When SB1030, the Compassionate Medical Cannabis Act of 2014, passed the Florida State legislature in June 2014, Gawker Magazine published a brief story with the headline, Florida Legalizes Boring Medical Weed That Doesn’t Even Get You High. Dubbed Charlotte’s Web, the strain Gawker was referring to was created in Colorado, with the express purpose of allowing patients access to high levels of cannabidiol (CBD) without the euphoric-inducing THC. Florida parents with children suffering from epileptic seizures pushed to have the strain legalized in Florida. Even Governor Rick Scott signed off on Charlotte’s Web.
“I’ve met several families with young children who were suffering from as many as 100 seizures per day … Charlotte’s Web shows great promise to provide their kids with relief,” said Florida State Senator Rob Bradley (R, Orange Park), who drafted the legislation. “As the father of three children myself, how could I in good conscience refuse to help these families? Any law that defines these families as criminals is a law that defies common sense. The law needed to be changed, and we changed it.”
The bill includes a budget for clinical research on the effects of Charlotte’s Web. However, the University of Florida, in not wanting to risk its $300 million in federal grant funding, elected not to have anything to do with researching Charlotte’s Web (as did many other prominent research facilities around the country), which remains illegal under federal drug laws.
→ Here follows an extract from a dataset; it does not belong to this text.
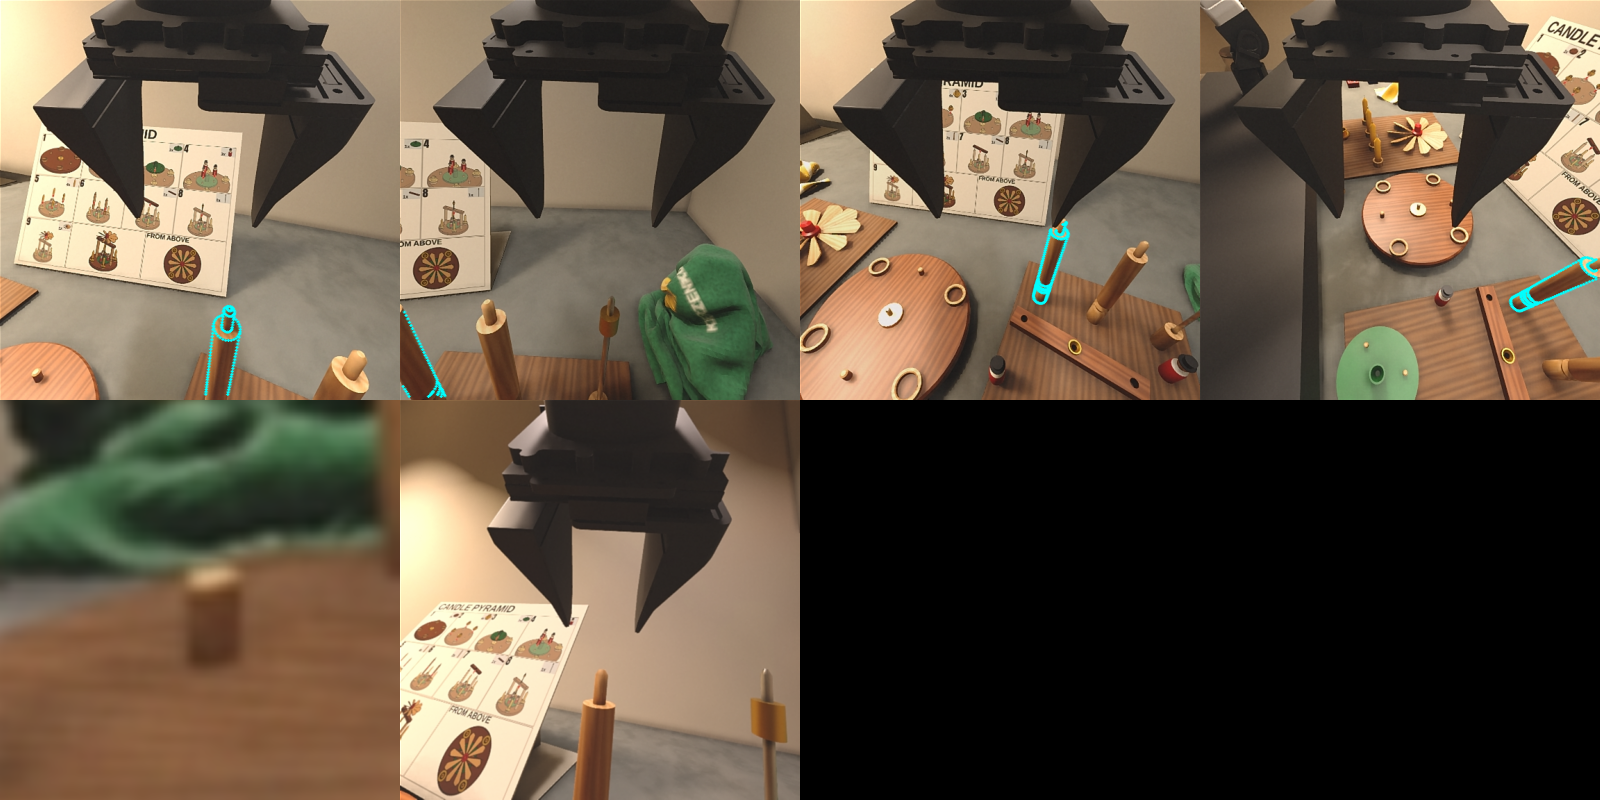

This Catch-22 paradox is, for the most part, the reason there’s little medically accepted research on the subject of Charlotte’s Web.
Last month, Administrative Law Judge W. David Watkins rejected a challenge to a proposed rule setting up the medical marijuana industry in Florida, opening a year-long gridlock keeping Charlotte’s Web from the public.
And the joint was rolling.
Until two weeks ago. On June 8, Jacksonville City Councilman Richard Clark (District 3) proposed an emergency six-month moratorium on the distribution of Charlotte’s Web. The emergency part effectively blocked any public comment.
“It is sad and really disappointing that the council voted on this measure without giving the people who would be most impacted by their decision a chance to voice their concerns,” said Ryan Wiggins, spokesperson for the Moseley Family’s nonprofit Realm of Caring. “To my knowledge, no other city in the state has passed any similar measure or has reacted this way. Every municipality in the state has had a year to plan for this and figure out zoning. To wait until the last minute as if this issue has only just now been sprung on them isn’t fair to the families who are desperately waiting on relief for their children.”
Council’s paranoia runneth over. The apparent need for the emergency measure stems from a zoning issue. With a lack of marijuana laws, the city won’t know where to allow the sale of what amounts to a tube of toothpaste. The six-month moratorium will fall into the lap of land use and zoning.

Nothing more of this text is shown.